Das Bibelfenster in der Stephanuskapelle wird als Jüngeres Bibelfenster bezeichnet, denn in der Dreikönigenkapelle des Domes existiert noch ein zweites, älteres Bibelfenster. Dieses Achsfenster nimmt den ranghöchsten Fensterplatz innerhalb des Domes ein. Es wurde in der Zeit zwischen 1250 und 1260 geschaffen. Aufgrund der geschilderten Umstände gibt es kurioserweise nun zwei Bibelfenster im Kölner Dom.
Bildinhalt
Die zwei schmalen Bahnen mit je elf Bildfeldern zeigen Szenen aus der Heilsgeschichte des Alten und Neuen Testaments. Gemäß der mittelalterlichen Tradition sind sie zeilenweise von unten nach oben zu lesen. Dabei ergeben sich folgende 11. Zeilen mit ihren Bildpaaren:
- Gideon mit dem Vlies (1891/92) – Verkündigung an Maria
- Moses vor dem brennenden Dornbusch – Geburt Christi
- Die Königin von Saba vor Salomo – Anbetung der Könige
- Naamans Bad im Joradan – Taufe Jesu
- Abraham und Melchisedek (1891/92) – Abendmahl Jesu
- Achior an einen Baum gebunden – Geißelung Christi
- Aufrichtung der Ehernen Schlange – Kreuzigung Christi
- Jonas wird vom Fisch an Land gespien (1891/92) – Auferstehung Jesu Christi (1891/92)

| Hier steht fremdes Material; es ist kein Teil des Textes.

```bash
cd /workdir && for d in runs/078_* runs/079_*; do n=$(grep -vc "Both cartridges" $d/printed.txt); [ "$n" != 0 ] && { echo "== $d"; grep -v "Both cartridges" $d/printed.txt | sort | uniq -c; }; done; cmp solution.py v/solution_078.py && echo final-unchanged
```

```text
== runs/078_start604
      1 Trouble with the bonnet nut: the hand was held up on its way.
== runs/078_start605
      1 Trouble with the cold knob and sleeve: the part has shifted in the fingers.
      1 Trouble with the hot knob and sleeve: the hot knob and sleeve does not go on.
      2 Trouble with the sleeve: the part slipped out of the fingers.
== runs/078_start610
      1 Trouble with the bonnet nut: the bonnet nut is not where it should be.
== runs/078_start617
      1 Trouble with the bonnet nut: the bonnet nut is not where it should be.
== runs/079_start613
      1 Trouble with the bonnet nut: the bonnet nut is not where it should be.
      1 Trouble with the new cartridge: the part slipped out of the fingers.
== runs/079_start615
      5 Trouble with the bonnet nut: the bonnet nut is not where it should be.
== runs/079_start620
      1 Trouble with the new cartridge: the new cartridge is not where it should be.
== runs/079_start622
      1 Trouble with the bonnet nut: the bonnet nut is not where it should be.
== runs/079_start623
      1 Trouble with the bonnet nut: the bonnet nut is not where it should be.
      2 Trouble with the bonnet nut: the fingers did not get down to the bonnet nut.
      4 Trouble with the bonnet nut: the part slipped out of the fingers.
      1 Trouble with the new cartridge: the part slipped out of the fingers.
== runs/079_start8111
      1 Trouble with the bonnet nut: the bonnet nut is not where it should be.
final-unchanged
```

- Himmelfahrt des Elia (1891/92) – Himmelfahrt Christi
- Moses empfängt die Gesetzestafeln – Ausgießung des Heiligen Geistes
- Thronende Maria – Thronender Christus
Die rechte neutestamentliche Fensterbahn durchziehen zwei miteinander verschlungene Weinranken, die die einzelnen Szenen einfassen. Über den Bildmedaillons werden Brustbilder von Königen aus dem Alten Testament dargestellt, die Schriftbänder mit ihren Namen halten. Die linke alttestamentliche Fensterbahn bettet die Bildmedaillons in einen ornamentalen Teppichgrund ein. Ein breites Mittelband verbindet die Bildfenster miteinander.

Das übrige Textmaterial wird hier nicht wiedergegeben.